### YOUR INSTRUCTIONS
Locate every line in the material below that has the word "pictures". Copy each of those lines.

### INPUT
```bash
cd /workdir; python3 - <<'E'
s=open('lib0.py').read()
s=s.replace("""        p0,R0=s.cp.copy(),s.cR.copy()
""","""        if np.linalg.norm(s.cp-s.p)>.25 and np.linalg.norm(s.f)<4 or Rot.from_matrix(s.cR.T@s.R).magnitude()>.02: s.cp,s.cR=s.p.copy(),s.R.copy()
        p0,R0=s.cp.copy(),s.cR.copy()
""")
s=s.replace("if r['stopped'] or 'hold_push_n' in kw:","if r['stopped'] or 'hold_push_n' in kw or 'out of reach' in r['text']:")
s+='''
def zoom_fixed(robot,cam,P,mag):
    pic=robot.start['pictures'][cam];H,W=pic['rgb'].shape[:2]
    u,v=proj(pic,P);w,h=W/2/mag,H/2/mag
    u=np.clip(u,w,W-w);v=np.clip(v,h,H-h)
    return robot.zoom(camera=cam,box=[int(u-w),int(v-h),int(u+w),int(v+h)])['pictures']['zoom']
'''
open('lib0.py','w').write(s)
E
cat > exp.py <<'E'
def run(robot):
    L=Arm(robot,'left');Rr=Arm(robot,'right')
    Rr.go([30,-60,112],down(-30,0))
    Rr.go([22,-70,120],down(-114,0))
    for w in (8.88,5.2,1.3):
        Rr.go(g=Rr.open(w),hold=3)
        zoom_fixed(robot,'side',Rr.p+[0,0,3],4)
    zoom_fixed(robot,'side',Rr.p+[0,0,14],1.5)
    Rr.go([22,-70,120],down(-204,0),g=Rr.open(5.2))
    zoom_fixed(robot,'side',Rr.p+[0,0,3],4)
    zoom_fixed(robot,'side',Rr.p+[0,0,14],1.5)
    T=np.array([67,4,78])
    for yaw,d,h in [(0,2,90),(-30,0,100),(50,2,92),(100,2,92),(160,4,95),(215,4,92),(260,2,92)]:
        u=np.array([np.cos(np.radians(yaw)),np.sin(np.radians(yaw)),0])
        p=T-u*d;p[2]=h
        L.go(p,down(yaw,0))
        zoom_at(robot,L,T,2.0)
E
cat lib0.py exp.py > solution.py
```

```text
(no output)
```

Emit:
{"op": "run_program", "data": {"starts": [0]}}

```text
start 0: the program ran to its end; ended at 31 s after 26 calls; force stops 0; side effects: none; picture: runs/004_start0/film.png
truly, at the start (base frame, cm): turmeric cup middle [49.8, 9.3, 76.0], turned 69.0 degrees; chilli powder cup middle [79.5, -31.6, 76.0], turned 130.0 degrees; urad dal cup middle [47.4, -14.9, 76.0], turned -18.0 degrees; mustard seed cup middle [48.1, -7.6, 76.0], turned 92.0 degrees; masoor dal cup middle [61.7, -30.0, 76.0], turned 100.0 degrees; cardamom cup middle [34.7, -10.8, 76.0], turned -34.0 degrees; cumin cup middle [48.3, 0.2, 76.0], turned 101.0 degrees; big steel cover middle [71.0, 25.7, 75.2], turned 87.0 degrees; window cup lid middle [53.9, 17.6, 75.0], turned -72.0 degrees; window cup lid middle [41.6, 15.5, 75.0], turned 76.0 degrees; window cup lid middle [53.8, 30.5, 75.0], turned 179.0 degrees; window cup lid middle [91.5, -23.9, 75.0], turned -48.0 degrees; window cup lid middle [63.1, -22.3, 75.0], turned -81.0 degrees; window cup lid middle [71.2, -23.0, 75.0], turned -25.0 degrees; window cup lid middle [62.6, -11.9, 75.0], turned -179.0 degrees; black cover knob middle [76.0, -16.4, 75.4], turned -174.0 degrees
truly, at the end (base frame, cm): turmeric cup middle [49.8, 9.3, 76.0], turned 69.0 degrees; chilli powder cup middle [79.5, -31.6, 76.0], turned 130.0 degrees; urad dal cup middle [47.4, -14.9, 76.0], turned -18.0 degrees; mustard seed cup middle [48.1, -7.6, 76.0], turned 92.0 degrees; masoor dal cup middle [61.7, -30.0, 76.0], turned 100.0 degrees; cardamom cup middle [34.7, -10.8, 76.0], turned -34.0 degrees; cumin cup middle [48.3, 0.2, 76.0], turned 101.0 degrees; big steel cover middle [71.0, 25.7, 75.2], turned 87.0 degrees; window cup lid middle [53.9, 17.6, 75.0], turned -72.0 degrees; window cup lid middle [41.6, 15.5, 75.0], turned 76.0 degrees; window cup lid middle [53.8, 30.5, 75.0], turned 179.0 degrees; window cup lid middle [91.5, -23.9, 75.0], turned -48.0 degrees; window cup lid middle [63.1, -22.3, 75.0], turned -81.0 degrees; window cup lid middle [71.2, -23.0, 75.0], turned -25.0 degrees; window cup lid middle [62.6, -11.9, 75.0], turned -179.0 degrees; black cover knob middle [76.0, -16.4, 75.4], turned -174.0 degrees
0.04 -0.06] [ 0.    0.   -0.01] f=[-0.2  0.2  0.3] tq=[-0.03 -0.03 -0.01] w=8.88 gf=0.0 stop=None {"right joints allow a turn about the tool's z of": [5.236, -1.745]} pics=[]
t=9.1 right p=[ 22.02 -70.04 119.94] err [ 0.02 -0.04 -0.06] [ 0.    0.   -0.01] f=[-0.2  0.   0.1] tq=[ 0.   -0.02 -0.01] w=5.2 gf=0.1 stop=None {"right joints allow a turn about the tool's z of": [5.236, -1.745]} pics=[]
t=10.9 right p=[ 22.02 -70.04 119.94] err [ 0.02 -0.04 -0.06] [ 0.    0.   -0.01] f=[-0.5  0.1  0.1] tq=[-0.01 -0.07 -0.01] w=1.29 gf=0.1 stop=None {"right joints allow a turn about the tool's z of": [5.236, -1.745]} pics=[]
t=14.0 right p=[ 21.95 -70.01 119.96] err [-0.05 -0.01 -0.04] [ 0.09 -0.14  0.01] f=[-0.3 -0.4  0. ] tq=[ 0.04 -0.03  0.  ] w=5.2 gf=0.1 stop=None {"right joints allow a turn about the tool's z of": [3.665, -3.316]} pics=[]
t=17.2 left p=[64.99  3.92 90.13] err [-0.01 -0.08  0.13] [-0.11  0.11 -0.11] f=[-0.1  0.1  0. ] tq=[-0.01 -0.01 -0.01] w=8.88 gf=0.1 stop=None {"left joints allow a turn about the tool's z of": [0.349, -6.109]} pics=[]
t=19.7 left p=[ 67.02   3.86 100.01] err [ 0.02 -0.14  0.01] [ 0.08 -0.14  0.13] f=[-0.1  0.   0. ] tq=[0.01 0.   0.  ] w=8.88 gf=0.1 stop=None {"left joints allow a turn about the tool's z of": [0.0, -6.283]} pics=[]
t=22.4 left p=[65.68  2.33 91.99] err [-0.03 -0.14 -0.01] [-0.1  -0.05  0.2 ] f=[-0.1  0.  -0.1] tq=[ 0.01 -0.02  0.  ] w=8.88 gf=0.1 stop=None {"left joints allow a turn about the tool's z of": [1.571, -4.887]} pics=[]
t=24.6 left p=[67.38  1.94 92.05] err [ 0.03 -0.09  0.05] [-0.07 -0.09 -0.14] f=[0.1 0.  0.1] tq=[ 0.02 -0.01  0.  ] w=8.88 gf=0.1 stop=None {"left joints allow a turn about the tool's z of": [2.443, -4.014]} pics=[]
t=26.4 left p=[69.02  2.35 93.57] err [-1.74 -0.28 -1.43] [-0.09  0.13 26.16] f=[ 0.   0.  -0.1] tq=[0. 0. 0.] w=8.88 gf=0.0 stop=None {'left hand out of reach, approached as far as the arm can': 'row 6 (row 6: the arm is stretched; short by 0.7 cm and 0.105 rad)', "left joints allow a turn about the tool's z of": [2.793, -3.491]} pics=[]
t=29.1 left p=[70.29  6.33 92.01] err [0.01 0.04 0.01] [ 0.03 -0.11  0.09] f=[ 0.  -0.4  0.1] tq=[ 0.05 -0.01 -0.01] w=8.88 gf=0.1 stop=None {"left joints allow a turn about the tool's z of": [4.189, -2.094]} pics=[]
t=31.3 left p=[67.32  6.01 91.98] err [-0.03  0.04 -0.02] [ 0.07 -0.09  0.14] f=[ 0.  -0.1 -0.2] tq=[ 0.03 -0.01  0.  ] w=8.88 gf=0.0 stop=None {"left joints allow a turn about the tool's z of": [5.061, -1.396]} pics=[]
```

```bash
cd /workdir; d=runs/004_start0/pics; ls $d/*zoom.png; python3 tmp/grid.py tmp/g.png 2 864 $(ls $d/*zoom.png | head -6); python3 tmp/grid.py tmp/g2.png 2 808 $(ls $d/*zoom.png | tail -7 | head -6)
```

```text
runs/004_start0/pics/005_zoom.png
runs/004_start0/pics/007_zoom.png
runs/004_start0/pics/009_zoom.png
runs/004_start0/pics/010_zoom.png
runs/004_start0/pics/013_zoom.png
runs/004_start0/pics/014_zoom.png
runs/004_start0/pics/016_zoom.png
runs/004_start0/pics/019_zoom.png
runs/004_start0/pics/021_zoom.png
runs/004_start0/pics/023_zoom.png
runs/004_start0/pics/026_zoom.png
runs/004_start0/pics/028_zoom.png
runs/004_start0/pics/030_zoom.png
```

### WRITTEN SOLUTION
    pic=robot.start['pictures'][cam];H,W=pic['rgb'].shape[:2]
    return robot.zoom(camera=cam,box=[int(u-w),int(v-h),int(u+w),int(v+h)])['pictures']['zoom']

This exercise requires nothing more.